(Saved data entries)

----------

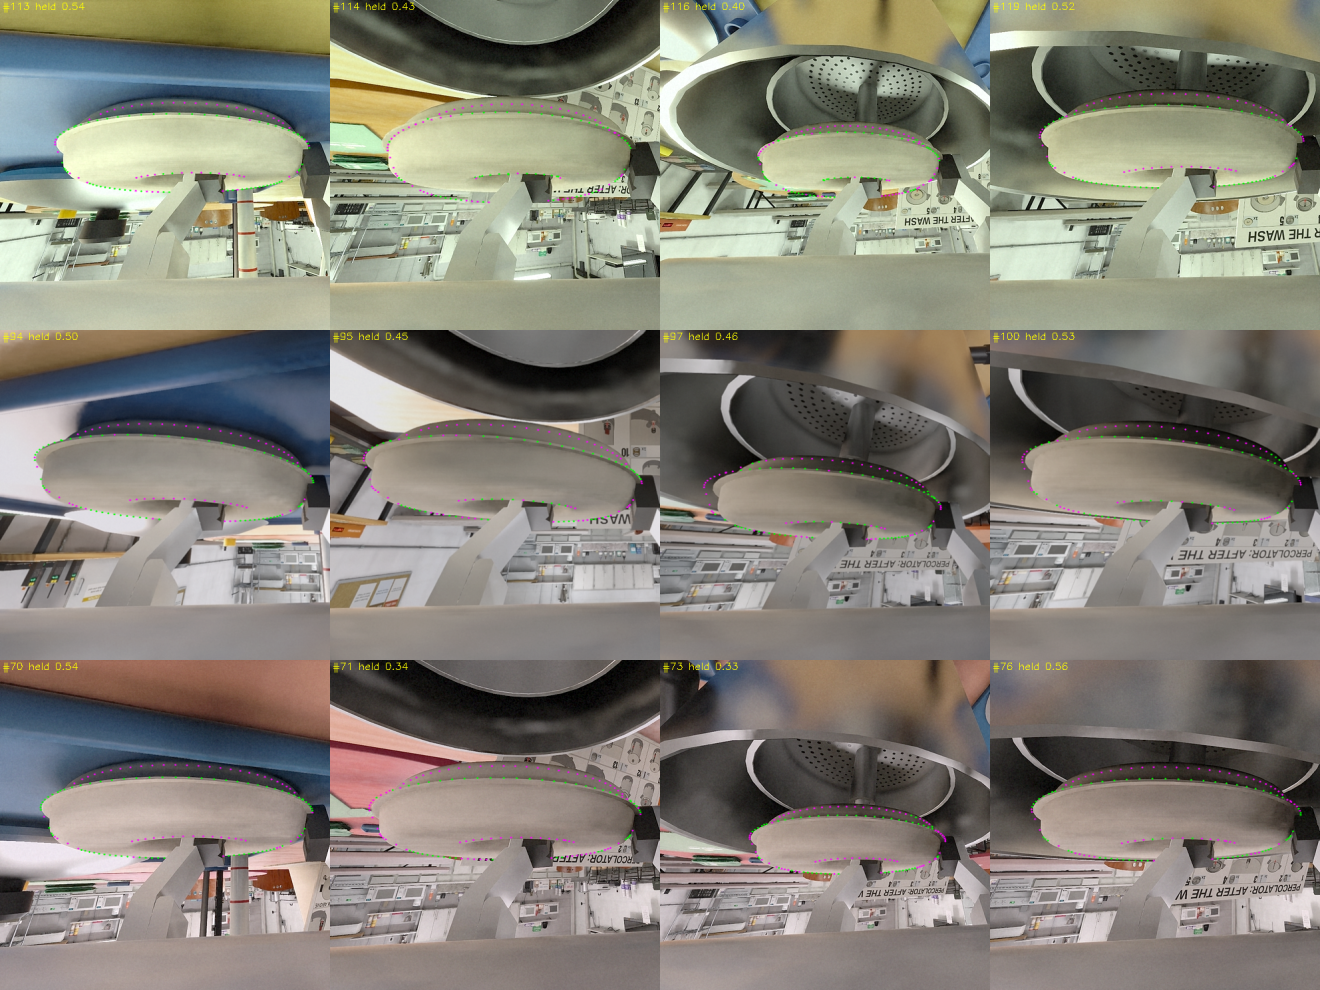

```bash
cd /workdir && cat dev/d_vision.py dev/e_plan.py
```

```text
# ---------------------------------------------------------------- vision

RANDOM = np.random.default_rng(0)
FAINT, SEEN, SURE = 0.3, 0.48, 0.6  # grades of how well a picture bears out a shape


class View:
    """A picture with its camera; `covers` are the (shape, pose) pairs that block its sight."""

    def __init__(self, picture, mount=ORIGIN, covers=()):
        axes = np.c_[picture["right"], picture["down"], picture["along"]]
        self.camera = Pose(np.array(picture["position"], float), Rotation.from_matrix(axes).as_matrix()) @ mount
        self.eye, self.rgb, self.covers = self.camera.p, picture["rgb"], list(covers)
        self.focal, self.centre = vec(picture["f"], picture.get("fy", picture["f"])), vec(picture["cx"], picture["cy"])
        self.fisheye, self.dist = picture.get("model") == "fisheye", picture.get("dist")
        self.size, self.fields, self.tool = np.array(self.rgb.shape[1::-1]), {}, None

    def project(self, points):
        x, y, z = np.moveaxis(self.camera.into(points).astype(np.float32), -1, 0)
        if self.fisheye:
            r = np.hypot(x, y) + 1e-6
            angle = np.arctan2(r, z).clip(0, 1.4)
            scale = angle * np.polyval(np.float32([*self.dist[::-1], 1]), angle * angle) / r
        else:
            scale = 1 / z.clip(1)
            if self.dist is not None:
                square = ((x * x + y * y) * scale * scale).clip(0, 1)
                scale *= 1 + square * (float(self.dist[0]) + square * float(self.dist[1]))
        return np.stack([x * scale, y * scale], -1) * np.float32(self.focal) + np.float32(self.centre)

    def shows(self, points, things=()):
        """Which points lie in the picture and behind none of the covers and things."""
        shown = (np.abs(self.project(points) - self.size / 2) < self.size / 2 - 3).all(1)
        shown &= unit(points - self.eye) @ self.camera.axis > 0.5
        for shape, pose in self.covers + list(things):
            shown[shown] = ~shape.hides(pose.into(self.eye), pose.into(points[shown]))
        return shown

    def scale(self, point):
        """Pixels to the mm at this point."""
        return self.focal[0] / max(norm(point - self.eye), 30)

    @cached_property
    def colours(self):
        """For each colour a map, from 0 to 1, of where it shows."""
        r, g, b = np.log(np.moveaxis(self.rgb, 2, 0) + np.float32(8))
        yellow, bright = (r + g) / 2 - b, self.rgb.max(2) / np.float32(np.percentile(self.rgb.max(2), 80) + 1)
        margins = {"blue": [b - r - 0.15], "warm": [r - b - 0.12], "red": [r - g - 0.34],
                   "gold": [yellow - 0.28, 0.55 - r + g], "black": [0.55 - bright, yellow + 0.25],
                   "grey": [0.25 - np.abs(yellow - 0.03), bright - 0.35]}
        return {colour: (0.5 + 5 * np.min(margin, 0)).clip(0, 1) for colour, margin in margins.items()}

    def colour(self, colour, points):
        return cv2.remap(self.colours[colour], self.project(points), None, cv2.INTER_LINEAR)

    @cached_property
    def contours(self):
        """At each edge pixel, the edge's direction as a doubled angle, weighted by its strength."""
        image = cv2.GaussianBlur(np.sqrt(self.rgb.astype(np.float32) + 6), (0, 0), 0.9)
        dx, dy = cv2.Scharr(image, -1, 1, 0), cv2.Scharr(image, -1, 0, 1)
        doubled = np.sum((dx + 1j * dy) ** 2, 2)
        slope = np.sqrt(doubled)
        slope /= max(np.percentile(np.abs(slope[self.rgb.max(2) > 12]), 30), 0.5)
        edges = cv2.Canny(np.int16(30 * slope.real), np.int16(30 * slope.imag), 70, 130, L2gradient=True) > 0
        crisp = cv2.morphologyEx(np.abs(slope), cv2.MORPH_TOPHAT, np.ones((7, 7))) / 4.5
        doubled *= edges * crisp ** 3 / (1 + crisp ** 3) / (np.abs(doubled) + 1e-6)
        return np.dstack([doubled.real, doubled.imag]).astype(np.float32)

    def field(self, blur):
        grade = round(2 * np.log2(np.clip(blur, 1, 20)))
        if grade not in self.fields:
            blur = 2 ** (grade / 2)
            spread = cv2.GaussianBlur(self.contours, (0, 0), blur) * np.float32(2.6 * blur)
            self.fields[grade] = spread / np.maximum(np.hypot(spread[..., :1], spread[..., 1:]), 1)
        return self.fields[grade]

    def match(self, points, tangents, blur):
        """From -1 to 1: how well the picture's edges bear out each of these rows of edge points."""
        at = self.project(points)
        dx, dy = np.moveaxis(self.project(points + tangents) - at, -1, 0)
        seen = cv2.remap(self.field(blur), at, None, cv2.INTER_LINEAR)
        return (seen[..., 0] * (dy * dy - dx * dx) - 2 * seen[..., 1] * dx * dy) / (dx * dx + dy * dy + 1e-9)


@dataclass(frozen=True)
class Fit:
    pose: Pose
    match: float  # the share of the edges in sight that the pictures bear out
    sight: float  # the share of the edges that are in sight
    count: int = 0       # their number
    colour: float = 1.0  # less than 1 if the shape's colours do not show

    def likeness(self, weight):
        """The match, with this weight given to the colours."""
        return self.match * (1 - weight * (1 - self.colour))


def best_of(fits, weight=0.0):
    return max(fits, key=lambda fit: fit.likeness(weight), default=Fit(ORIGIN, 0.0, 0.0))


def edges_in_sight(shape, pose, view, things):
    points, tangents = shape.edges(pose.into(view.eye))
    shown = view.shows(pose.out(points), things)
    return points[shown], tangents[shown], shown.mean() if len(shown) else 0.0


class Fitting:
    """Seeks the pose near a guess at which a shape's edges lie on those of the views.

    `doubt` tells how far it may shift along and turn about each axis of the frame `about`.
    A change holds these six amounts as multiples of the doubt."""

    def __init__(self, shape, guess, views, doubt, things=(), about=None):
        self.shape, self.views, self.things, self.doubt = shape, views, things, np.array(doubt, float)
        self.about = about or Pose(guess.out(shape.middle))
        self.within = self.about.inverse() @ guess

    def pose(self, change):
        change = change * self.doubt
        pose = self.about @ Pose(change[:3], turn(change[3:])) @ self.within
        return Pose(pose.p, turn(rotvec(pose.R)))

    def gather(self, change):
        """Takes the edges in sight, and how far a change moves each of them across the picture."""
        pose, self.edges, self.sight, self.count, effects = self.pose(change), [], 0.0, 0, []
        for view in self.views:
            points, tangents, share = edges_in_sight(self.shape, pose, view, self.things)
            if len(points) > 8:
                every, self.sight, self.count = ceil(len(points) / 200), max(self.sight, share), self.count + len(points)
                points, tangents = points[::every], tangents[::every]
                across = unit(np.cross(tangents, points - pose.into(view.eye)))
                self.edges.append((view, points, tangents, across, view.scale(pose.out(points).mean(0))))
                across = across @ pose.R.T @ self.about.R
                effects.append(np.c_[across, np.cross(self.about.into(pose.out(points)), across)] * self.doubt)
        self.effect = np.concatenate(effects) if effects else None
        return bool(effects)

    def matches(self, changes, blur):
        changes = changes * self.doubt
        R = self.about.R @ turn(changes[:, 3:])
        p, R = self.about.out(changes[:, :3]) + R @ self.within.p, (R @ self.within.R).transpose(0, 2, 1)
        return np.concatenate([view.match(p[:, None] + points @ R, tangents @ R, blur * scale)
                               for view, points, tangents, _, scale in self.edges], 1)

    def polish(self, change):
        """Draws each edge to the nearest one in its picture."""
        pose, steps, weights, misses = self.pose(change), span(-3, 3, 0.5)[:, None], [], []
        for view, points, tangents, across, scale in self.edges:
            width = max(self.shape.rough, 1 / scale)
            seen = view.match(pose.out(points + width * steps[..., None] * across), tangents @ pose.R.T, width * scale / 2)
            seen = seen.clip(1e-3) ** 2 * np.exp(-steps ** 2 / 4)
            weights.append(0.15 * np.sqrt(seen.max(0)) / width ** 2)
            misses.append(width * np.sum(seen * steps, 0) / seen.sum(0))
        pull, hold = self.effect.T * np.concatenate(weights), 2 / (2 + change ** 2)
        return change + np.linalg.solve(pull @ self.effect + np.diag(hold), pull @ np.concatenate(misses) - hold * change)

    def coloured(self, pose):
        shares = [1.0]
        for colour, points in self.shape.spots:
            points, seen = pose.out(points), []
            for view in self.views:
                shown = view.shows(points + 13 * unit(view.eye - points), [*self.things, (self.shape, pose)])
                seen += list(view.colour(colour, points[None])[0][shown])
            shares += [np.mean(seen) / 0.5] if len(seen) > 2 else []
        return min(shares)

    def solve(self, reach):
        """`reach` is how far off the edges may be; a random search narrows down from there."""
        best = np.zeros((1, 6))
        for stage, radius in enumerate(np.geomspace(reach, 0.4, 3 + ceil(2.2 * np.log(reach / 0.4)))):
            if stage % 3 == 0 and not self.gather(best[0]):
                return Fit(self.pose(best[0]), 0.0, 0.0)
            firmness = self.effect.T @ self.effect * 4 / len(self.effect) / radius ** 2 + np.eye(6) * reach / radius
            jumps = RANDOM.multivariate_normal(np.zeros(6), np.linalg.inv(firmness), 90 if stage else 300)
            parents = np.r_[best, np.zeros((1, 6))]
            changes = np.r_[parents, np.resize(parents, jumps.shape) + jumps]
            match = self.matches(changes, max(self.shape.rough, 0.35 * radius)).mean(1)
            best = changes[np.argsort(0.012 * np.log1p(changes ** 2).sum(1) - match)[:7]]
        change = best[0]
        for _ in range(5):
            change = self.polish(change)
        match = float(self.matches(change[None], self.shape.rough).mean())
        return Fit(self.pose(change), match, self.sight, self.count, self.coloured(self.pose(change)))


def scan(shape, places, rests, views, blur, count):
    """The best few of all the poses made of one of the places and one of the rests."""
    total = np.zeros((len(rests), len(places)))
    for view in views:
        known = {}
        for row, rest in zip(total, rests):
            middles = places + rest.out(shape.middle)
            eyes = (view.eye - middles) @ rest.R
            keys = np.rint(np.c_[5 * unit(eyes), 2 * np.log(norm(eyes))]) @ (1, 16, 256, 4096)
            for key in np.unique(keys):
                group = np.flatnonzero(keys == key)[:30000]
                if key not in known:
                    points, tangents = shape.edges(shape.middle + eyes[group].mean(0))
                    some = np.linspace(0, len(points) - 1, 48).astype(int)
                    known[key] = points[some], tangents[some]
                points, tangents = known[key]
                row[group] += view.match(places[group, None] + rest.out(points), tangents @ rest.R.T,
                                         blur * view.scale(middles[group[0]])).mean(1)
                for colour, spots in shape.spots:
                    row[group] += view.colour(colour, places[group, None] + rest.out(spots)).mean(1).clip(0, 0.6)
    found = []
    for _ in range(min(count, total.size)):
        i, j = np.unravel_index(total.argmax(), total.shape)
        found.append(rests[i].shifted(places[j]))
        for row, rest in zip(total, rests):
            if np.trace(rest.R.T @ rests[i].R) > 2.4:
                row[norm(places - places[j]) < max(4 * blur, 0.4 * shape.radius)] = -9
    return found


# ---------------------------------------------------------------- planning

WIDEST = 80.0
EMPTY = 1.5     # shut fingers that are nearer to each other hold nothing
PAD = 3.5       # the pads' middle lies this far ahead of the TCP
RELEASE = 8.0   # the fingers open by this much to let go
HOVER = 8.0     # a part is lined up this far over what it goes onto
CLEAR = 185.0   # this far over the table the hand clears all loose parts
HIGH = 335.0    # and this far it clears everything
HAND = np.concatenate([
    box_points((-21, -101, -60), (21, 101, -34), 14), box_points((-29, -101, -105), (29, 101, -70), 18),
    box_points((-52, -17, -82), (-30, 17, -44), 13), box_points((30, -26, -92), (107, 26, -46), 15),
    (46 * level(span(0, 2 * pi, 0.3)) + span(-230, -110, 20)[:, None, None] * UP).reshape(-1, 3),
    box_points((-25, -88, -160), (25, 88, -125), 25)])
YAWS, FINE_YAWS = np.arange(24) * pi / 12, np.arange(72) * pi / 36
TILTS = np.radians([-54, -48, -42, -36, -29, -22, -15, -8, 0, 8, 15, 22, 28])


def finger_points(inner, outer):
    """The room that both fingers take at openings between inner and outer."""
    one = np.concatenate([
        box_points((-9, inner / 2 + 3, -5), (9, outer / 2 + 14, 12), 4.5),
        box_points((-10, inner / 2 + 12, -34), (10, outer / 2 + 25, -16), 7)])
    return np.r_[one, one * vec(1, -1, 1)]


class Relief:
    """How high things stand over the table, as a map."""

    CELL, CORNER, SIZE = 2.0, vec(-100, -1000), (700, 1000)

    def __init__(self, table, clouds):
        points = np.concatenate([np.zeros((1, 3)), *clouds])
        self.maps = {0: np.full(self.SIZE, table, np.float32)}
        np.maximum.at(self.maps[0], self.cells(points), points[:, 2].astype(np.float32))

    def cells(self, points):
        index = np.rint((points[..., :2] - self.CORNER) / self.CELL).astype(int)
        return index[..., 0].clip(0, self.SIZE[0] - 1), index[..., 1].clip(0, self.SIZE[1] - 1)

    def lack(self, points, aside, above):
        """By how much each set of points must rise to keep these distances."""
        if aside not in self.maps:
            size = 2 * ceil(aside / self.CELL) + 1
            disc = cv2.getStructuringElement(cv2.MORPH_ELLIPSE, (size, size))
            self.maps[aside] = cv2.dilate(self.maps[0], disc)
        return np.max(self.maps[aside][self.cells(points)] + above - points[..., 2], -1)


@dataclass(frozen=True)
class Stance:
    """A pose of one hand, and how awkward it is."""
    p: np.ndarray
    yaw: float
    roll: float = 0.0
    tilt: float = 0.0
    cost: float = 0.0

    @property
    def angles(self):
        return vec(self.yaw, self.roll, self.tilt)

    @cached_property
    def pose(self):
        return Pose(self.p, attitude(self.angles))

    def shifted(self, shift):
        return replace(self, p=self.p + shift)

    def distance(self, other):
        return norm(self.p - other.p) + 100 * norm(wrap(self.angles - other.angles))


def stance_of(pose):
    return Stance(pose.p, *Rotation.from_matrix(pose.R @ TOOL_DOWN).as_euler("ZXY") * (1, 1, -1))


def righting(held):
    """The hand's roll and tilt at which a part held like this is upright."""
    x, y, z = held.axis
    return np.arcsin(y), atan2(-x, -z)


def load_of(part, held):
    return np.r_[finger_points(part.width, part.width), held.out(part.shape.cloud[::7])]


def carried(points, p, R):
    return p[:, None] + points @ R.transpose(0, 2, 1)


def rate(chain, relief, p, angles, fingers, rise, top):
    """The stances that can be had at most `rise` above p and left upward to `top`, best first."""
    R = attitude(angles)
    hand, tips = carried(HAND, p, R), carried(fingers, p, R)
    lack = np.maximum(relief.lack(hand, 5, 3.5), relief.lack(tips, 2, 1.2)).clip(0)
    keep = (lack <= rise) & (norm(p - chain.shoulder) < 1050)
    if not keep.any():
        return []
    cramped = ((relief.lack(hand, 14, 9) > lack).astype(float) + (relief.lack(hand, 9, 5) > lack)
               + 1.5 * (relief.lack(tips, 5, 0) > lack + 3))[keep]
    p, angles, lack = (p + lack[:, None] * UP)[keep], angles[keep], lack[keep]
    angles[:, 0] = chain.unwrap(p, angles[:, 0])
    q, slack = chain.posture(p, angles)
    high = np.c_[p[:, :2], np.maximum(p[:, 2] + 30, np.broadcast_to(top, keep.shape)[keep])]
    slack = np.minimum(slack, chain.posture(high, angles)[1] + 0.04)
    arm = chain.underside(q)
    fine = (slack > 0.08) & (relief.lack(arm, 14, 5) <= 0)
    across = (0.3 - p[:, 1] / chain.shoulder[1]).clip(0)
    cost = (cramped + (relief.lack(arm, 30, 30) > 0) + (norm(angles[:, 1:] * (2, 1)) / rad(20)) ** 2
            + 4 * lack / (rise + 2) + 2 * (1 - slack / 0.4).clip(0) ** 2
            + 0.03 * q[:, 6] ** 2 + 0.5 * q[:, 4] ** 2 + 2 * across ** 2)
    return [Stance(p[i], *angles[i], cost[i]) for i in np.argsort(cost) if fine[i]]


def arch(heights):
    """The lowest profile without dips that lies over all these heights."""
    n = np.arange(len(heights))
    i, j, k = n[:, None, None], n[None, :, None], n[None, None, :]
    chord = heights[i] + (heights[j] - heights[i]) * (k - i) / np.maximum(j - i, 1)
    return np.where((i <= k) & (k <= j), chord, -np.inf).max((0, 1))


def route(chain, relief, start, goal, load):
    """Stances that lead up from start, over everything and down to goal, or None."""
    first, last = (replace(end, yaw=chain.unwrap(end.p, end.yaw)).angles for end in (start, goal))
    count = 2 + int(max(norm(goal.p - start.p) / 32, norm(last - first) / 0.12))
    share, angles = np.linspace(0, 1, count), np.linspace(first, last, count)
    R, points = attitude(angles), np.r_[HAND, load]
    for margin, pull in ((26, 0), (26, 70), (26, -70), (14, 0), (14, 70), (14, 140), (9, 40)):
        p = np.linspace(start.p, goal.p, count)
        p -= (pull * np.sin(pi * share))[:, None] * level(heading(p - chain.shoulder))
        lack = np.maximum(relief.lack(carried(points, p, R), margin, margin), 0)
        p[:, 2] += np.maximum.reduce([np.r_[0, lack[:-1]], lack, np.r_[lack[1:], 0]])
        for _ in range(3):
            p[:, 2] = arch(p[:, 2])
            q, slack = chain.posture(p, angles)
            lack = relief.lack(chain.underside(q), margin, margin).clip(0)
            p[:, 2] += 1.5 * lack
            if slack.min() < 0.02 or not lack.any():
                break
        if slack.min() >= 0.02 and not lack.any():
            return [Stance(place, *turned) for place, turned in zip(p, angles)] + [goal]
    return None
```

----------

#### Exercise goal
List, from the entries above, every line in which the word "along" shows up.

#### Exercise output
        axes = np.c_[picture["right"], picture["down"], picture["along"]]
    `doubt` tells how far it may shift along and turn about each axis of the frame `about`.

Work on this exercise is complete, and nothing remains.